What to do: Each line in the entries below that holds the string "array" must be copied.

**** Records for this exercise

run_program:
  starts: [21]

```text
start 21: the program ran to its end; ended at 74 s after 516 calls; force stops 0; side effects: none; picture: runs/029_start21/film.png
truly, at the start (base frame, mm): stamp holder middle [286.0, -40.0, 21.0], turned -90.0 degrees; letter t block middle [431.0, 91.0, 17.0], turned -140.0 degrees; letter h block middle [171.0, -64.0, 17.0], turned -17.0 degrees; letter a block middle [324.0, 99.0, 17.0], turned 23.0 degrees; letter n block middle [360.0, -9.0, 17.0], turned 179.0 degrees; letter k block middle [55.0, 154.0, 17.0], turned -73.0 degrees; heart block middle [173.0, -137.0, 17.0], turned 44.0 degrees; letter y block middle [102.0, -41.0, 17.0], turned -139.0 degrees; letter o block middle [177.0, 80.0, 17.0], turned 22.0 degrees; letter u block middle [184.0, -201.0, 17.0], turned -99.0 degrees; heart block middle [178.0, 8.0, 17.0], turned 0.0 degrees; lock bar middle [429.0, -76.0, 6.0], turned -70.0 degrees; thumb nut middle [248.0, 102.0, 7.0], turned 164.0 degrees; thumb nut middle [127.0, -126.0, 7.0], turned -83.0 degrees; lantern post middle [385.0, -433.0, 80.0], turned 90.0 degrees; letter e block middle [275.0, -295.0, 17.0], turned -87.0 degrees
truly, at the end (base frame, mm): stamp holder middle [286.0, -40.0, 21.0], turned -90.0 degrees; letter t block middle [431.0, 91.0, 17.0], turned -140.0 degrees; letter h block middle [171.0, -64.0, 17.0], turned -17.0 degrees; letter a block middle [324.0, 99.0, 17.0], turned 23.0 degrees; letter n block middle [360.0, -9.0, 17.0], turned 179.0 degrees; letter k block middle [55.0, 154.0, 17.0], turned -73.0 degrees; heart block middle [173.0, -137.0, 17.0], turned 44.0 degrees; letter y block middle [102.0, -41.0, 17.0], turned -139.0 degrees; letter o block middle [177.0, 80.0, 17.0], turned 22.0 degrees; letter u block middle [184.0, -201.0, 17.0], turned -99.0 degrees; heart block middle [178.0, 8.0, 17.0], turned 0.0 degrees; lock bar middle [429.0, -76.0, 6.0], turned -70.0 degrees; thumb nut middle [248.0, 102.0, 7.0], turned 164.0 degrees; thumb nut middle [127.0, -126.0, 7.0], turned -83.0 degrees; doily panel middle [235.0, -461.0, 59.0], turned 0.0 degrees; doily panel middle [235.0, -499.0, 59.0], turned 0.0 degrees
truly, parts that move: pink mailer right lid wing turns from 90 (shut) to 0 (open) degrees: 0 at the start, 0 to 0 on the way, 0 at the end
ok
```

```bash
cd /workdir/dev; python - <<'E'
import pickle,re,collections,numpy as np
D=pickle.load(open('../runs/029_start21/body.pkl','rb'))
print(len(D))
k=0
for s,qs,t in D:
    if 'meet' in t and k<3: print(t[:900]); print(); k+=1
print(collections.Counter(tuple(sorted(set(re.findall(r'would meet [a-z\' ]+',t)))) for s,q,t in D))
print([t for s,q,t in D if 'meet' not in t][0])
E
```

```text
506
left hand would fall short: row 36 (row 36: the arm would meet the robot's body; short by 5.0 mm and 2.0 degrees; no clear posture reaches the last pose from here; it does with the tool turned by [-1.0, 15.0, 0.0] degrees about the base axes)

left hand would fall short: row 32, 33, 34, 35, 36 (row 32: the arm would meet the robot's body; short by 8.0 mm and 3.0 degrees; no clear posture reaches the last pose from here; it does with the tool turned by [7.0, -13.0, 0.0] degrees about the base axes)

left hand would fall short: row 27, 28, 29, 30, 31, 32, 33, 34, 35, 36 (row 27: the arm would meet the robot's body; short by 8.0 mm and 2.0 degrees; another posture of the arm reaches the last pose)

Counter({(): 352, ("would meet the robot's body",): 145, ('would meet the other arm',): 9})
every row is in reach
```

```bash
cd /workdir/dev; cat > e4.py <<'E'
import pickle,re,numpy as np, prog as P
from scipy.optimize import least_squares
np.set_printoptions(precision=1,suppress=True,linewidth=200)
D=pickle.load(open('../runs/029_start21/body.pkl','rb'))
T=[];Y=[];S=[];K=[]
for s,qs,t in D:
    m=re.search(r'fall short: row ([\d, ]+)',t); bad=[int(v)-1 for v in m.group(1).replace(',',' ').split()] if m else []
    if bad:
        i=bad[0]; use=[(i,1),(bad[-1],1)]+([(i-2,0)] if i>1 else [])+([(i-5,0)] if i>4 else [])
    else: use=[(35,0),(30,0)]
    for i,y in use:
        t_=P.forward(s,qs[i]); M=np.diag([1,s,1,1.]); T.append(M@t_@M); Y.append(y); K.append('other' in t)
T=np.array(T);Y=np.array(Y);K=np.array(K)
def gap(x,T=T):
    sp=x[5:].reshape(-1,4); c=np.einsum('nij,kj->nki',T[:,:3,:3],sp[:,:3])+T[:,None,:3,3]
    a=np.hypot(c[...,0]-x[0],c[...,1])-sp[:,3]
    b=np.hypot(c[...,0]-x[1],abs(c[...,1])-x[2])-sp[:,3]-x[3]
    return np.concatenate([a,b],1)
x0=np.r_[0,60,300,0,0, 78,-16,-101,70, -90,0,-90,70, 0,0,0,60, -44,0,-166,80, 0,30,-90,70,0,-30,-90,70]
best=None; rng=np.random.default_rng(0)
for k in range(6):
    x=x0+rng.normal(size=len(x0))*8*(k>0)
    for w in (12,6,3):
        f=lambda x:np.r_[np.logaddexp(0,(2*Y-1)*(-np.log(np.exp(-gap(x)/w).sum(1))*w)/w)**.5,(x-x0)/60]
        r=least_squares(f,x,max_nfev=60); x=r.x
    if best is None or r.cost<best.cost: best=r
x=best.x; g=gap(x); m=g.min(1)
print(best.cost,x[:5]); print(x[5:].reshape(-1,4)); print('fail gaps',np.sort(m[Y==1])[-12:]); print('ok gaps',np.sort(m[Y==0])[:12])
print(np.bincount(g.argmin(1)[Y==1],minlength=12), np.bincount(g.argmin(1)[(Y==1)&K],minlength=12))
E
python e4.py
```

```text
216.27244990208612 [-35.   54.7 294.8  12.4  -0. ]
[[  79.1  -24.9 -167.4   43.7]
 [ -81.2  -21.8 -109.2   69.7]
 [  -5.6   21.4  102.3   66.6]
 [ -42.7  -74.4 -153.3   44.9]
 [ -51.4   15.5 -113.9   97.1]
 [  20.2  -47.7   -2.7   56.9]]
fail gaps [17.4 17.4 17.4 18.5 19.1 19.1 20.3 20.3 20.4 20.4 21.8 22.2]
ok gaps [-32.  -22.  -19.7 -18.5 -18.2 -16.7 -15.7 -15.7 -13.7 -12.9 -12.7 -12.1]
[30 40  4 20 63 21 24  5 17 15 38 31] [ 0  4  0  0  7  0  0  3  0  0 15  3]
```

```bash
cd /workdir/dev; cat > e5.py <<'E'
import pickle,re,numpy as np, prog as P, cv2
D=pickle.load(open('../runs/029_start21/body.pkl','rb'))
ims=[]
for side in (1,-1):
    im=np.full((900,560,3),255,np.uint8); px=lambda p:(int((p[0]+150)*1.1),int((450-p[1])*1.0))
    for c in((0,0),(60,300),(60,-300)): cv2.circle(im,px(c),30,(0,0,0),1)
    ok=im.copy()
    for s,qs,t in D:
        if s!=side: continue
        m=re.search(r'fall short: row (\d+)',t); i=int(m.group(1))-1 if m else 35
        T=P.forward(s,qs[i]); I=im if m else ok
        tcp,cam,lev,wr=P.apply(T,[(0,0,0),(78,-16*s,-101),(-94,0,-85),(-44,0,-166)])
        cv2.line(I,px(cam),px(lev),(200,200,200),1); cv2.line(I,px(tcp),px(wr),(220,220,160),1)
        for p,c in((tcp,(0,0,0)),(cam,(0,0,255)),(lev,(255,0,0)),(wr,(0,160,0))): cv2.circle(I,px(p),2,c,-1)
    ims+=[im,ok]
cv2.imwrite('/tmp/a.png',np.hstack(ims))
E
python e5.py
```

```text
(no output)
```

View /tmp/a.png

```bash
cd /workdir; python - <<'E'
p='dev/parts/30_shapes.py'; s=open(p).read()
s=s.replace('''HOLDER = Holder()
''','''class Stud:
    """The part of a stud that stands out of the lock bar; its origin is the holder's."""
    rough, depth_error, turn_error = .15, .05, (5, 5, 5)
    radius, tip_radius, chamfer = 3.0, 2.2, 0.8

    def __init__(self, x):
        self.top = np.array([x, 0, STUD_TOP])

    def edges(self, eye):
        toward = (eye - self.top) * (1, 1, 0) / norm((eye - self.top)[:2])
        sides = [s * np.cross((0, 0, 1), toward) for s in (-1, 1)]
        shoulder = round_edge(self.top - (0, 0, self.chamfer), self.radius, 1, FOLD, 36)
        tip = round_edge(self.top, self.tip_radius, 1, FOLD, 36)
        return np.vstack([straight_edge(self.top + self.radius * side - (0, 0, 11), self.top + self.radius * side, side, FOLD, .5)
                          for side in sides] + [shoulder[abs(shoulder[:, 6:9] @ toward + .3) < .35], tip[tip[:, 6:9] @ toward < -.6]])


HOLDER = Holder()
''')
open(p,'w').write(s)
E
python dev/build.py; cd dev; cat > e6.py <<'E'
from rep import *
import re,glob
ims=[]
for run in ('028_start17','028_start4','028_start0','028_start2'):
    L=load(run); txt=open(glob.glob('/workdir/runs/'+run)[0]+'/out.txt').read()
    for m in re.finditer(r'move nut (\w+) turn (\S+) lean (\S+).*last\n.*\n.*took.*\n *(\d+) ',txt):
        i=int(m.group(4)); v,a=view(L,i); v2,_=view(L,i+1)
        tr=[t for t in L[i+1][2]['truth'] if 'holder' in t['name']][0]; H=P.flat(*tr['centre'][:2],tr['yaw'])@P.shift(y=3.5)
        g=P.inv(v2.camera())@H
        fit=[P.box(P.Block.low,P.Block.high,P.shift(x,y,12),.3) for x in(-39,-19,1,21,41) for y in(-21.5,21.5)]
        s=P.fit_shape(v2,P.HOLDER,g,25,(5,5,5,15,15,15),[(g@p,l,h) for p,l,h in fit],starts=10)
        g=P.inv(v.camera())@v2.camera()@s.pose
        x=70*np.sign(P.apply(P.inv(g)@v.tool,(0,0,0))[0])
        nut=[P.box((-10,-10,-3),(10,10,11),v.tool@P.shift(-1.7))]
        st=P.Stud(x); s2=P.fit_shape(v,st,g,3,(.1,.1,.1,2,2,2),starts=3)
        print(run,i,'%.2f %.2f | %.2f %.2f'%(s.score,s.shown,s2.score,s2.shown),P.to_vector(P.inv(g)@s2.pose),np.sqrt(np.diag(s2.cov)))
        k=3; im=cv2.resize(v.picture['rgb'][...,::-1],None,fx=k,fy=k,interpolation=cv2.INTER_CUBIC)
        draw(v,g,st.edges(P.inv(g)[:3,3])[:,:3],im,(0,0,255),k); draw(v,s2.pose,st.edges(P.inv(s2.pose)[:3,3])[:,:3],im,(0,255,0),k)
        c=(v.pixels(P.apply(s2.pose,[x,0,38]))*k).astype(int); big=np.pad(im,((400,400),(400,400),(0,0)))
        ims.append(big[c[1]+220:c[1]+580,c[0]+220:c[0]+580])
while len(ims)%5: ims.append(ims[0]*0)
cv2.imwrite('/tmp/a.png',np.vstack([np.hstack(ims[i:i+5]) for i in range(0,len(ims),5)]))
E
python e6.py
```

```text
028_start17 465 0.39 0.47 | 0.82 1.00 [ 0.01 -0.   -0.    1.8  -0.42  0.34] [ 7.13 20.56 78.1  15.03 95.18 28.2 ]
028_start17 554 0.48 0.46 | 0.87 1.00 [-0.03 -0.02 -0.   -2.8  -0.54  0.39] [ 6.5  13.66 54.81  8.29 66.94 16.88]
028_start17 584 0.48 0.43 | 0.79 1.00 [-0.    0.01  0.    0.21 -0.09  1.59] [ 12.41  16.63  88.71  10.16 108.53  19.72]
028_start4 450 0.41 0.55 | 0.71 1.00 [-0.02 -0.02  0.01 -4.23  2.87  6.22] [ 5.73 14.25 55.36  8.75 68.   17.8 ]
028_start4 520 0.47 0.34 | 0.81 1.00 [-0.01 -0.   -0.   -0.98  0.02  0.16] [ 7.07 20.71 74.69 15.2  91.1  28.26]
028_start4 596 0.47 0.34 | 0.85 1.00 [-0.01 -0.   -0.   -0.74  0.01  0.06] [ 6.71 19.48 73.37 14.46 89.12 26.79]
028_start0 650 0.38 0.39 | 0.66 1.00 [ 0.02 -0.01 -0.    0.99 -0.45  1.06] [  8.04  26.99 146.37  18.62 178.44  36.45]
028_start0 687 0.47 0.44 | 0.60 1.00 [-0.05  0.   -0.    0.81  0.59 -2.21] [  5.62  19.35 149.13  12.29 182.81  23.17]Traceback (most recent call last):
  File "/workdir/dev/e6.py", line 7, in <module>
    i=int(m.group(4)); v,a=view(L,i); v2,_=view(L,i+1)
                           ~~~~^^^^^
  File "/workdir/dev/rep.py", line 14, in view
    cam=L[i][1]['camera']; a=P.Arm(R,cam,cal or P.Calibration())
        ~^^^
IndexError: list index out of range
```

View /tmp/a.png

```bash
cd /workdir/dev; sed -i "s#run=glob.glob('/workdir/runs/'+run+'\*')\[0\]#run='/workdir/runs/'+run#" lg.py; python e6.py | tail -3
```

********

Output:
T=np.array(T);Y=np.array(Y);K=np.array(K)
        self.top = np.array([x, 0, STUD_TOP])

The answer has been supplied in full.